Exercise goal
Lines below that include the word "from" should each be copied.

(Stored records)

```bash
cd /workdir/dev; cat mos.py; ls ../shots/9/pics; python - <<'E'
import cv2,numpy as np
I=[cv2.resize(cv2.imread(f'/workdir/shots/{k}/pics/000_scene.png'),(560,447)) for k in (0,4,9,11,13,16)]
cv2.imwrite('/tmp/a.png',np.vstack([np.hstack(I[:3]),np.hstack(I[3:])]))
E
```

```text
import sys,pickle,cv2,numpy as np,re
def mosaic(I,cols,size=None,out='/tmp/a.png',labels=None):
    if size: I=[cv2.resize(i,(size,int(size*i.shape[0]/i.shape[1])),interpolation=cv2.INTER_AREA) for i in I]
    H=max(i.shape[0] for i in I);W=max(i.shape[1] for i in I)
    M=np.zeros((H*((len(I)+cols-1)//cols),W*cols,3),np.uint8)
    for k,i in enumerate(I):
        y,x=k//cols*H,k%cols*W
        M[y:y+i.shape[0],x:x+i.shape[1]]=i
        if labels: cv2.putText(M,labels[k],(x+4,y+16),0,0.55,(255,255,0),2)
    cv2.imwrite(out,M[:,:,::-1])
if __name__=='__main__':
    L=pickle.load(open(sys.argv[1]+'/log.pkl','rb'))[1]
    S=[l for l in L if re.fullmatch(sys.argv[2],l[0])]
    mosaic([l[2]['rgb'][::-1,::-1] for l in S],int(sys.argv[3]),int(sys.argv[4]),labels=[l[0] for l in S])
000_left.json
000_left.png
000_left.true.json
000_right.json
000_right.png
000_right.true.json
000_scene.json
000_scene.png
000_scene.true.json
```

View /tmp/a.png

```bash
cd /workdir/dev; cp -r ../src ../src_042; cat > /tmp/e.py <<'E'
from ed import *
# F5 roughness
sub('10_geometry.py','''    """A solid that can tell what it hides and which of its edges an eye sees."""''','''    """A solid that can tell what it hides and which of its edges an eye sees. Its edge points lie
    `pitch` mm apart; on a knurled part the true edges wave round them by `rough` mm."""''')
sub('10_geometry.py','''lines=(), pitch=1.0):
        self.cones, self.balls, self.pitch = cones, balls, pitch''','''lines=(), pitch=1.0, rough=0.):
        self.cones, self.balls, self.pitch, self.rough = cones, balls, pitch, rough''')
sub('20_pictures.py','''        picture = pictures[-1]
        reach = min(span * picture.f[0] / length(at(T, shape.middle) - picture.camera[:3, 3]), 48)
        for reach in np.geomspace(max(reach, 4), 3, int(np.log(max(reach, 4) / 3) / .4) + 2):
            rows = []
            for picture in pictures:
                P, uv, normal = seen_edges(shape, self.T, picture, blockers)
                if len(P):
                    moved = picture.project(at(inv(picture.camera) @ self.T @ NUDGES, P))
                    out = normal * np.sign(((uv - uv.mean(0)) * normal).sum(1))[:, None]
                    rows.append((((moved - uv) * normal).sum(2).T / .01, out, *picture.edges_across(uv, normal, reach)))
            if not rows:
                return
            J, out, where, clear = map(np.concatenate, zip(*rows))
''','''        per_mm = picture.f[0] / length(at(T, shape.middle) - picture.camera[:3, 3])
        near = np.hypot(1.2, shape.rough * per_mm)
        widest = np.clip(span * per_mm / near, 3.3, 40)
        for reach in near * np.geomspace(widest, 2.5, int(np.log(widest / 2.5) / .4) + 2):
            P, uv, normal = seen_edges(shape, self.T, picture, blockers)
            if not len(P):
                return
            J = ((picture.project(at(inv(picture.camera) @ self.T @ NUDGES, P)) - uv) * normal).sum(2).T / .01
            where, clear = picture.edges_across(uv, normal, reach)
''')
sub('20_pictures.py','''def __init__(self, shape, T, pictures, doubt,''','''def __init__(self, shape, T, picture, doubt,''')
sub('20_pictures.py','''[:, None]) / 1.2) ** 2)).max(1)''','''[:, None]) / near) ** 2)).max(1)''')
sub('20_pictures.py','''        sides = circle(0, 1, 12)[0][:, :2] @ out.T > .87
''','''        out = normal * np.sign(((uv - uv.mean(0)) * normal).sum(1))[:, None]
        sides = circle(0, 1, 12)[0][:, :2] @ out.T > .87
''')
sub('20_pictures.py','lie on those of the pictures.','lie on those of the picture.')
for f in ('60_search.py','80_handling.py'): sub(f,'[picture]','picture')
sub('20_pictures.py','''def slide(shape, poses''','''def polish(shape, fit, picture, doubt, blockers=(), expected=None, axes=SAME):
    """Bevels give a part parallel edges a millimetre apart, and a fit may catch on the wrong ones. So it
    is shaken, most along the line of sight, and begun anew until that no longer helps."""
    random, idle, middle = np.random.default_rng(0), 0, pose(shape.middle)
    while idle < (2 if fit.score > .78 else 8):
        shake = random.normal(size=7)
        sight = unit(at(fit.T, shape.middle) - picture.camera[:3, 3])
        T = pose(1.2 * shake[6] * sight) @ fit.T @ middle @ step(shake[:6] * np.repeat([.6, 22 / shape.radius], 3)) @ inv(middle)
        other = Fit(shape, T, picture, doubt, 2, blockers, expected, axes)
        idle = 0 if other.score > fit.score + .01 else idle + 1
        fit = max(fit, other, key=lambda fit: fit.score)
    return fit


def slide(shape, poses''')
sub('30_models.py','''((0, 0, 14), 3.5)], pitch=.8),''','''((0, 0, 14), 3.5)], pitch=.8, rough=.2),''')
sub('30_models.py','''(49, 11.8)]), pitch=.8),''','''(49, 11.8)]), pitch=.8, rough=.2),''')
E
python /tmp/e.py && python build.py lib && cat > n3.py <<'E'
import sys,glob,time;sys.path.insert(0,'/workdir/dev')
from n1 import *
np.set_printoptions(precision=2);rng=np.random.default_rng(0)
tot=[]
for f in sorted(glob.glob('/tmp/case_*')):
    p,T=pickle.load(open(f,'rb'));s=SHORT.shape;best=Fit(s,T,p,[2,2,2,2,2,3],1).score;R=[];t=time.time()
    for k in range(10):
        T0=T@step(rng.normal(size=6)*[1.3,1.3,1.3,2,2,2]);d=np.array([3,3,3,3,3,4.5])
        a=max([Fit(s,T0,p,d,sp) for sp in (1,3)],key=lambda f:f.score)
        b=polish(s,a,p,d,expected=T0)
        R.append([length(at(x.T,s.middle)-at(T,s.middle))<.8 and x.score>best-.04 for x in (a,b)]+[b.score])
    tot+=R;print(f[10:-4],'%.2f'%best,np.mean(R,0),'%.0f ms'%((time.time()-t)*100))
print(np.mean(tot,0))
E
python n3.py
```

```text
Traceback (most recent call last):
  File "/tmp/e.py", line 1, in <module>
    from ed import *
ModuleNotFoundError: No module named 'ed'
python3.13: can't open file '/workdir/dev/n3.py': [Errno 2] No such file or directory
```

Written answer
from ed import *
from n1 import *
    from ed import *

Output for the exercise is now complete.